A Convenção Interamericana para Prevenir, Punir e Erradicar a Violência Contra a Mulher, também chamada “Convenção de Belém do Pará”, define violência contra a mulher como “qualquer ato ou conduta baseada no gênero, que cause morte, dano ou sofrimento físico, sexual ou psicológico à mulher, tanto na esfera pública como na esfera privada.”
Desde que nascemos, aprendemos sobre diferença de gênero, que meninos e meninas são diferentes não apenas fisicamente mas em seus papéis, e porque não, em seu valor. À mulher, é atribuído um valor inferior, em muitos contextos sociais, o que abre caminho para atitudes de desrespeito e violação de direitos. É, muitas vezes, nesta visão distorcida do “ser mulher” que se desenvolvem regras e crenças que “justificam” a prática da violência contra a mulher.
A forma como olhamos para algo tem grande influência sobre a forma como agimos e nos relacionamos com este algo. Se um marido vê o papel da esposa no lar como sendo inferior ao seu papel, é possível que ele tenha comportamentos que desvalorizem e desrespeitem sua esposa em suas atividades domésticas. Da mesma forma, diversas outras formas equivocadas de se pensar e perceber o “ser mulher” dão sustentação a formas violentas de agir contra elas.
Um estudo realizado por Pesquisadores da Universidade Federal do Maranhão, publicado este ano, verificou a concordância dos participantes com regras comuns em nossa sociedade ocidental relacionadas à violência contra a mulher. Foram apresentadas aos participantes diferentes regras, entre elas, regras sobre a privacidade da relação (como “em briga de marido e mulher ninguém deve meter a colher”), sobre um modelo de família intacta (como “um casamento infeliz é melhor que um lar desfeito”), sobre responsabilidade da vítima que sofre violência (como “se a mulher apanhou, alguma coisa ela fez por merecer”), e sobre a defesa do ciúme como componente do amor (como “só sente ciúme aquele que quer proteger a quem ama”). De acordo com o resultado da pesquisa, participantes do sexo masculino com grau de escolaridade menor concordaram mais com as regras apresentadas. Já as participantes do sexo feminino, com maior nível de escolaridade, foram as que mais discordaram destas regras.

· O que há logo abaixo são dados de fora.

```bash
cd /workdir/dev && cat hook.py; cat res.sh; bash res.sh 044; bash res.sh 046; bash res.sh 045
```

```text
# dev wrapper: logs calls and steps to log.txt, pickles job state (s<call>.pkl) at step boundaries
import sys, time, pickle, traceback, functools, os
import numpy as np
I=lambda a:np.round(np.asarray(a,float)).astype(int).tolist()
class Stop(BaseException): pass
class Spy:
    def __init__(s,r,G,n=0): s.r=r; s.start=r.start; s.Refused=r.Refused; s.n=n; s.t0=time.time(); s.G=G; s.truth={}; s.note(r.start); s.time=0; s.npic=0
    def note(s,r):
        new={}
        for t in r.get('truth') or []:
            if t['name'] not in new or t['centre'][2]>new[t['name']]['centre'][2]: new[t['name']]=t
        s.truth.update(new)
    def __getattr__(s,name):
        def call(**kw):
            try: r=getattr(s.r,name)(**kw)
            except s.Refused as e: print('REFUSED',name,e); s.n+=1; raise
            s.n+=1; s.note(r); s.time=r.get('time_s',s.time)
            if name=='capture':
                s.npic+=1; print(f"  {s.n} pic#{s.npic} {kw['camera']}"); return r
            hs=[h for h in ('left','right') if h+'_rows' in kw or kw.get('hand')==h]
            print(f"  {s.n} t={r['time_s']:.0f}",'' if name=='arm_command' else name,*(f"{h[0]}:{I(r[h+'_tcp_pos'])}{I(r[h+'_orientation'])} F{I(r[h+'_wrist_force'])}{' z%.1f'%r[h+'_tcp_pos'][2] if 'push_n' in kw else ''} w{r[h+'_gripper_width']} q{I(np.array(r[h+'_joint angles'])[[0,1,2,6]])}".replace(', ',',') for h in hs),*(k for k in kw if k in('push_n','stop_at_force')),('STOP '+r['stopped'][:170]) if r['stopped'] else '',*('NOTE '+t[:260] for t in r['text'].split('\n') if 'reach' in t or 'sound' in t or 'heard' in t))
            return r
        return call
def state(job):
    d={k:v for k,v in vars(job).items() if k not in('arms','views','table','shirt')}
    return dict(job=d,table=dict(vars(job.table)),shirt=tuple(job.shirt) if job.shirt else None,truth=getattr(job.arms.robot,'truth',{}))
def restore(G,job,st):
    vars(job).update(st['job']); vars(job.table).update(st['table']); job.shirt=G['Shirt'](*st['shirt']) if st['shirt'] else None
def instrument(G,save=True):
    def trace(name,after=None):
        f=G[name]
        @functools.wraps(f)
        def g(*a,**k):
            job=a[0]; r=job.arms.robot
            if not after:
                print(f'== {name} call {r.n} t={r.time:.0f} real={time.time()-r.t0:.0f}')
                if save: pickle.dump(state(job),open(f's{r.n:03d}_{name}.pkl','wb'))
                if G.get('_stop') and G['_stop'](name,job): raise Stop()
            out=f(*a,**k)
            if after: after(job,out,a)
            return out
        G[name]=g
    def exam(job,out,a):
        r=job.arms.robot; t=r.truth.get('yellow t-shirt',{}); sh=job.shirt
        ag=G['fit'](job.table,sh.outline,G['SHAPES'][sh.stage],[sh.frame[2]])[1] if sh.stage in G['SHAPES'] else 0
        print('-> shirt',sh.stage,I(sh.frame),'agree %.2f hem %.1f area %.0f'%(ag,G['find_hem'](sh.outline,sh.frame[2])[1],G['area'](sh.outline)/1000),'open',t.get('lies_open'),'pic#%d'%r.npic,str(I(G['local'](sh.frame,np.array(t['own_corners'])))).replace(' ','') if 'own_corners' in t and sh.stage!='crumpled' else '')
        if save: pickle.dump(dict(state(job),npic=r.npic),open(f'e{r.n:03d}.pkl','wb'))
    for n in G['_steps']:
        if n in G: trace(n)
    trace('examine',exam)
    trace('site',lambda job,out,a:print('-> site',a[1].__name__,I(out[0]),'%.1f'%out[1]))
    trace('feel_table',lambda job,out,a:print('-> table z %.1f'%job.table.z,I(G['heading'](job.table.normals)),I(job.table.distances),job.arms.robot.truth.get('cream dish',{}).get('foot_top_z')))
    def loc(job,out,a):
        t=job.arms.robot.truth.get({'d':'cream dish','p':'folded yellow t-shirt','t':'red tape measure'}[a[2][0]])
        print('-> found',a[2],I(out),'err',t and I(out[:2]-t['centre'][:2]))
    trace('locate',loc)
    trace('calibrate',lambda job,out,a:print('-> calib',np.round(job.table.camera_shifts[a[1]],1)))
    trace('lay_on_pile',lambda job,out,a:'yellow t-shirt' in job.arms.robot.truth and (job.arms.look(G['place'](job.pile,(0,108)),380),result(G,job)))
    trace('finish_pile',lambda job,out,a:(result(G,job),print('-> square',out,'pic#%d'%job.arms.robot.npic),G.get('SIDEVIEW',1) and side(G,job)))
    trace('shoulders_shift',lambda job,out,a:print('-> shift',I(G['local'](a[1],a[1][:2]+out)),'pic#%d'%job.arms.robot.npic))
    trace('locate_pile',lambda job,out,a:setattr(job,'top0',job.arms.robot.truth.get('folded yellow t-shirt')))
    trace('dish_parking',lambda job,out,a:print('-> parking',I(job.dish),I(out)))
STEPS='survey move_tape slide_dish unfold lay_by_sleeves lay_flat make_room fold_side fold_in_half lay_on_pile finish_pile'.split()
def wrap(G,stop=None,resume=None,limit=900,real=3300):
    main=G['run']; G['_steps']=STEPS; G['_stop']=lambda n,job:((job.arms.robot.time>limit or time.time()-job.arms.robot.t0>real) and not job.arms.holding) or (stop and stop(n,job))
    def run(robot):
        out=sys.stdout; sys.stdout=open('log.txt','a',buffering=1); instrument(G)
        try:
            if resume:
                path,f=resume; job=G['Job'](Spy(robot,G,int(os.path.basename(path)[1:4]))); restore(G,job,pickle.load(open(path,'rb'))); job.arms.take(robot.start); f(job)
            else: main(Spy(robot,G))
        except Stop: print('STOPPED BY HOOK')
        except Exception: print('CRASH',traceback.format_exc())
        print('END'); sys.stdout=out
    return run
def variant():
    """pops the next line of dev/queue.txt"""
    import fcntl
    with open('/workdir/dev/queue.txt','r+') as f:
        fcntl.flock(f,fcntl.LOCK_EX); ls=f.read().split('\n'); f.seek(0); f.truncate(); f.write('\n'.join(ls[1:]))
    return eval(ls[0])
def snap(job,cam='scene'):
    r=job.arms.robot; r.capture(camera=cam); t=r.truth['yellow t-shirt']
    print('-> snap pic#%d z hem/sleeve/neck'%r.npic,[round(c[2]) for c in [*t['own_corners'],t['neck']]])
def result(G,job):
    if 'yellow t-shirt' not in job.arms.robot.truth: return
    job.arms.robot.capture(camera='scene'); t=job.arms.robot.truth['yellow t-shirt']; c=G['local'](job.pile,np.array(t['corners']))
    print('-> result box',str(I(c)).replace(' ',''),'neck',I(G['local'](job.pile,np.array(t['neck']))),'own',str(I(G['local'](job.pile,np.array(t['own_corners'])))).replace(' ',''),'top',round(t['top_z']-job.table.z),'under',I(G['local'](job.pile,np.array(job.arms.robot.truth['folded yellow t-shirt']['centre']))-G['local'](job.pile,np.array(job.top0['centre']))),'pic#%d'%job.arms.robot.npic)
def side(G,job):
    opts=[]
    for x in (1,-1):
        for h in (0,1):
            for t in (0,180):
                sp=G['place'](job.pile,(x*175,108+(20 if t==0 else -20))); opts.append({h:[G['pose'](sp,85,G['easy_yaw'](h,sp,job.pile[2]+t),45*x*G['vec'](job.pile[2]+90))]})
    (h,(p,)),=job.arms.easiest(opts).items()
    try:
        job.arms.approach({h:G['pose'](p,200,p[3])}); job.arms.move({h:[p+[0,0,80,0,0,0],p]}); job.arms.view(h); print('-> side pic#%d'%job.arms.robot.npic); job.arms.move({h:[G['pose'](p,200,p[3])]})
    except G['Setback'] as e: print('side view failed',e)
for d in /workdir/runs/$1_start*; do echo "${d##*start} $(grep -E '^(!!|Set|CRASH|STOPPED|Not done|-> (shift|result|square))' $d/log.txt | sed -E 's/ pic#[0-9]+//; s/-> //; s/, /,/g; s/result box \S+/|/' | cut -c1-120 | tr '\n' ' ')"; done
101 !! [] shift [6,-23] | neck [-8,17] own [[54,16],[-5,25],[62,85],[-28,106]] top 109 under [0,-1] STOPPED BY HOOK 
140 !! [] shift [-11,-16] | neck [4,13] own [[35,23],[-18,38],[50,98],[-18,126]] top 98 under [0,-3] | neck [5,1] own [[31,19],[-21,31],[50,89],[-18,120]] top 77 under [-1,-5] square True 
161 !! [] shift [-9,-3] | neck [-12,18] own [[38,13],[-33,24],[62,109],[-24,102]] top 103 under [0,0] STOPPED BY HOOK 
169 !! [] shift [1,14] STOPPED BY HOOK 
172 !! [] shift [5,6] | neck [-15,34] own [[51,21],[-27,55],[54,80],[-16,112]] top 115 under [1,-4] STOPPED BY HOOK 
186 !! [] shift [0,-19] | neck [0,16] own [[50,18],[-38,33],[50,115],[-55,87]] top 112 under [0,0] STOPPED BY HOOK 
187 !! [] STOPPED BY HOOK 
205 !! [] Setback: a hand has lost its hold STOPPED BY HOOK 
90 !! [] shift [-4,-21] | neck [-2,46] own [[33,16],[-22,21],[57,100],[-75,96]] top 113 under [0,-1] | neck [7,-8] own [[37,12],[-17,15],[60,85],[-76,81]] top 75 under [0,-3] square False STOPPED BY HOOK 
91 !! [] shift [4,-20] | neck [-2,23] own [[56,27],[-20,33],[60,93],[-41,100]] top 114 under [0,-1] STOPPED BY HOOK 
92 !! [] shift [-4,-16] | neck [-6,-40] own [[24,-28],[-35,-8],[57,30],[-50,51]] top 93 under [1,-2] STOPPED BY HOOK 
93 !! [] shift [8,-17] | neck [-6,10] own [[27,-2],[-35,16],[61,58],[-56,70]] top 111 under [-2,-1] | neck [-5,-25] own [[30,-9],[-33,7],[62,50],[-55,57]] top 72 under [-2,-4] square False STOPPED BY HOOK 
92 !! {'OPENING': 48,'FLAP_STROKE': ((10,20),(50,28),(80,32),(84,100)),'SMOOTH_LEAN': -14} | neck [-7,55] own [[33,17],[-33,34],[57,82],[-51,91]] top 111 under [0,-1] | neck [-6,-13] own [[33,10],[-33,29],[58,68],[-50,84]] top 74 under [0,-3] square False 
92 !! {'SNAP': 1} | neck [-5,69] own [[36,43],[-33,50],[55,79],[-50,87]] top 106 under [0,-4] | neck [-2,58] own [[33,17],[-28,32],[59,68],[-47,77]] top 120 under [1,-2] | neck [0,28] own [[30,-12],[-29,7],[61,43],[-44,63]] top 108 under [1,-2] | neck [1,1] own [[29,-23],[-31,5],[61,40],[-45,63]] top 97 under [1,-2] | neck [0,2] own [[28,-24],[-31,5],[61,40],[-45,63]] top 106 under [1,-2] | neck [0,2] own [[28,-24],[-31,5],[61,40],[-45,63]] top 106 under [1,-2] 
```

Uma vez que as regras orientam nossa forma de agir e nos relacionarmos com o que nos cerca, esta pesquisa nos chama a atenção para a necessidade de se desenvolver uma mentalidade mais sadia na população no que diz respeito a regras que justificam que, não apenas mulheres, mas qualquer pessoa, viva na condição de vítima de violência. É perigoso, por exemplo, alimentar uma regra de privacidade da relação conjugal que justifique o manter-se em silêncio em relação à violência que sofre. Se ninguém deve se meter em problema de marido e mulher, então a mulher que sofre violência doméstica deve se manter em silêncio ao invés de buscar ajuda. Uma regra um tanto quanto prejudicial. É perigoso nutrir também pensamentos sobre submissão feminina que fujam da proposta divina de submissão. Deus não ordenou que as mulheres se submetessem a atos de violência física ou psicológica como forma de submissão ao marido. Mas, o entendimento errado de que o marido está sempre certo, inclusive quando é violento, leva muitas mulheres cristãs a sofrer em silêncio, quando não, revoltar-se contra Deus.
Para mudarmos este cenário precisamos de mudança em nossa mente. É preciso não apenas conscientização, mas também a mudança profunda da visão do que é “ser mulher”. A educação formal ajuda em certa medida (isto fica de alguma forma evidente no resultado da pesquisa citada), mas não é tudo. Este é um trabalho árduo, não se realiza em pouco tempo. Mas é necessário, e deve começar em mim e em você.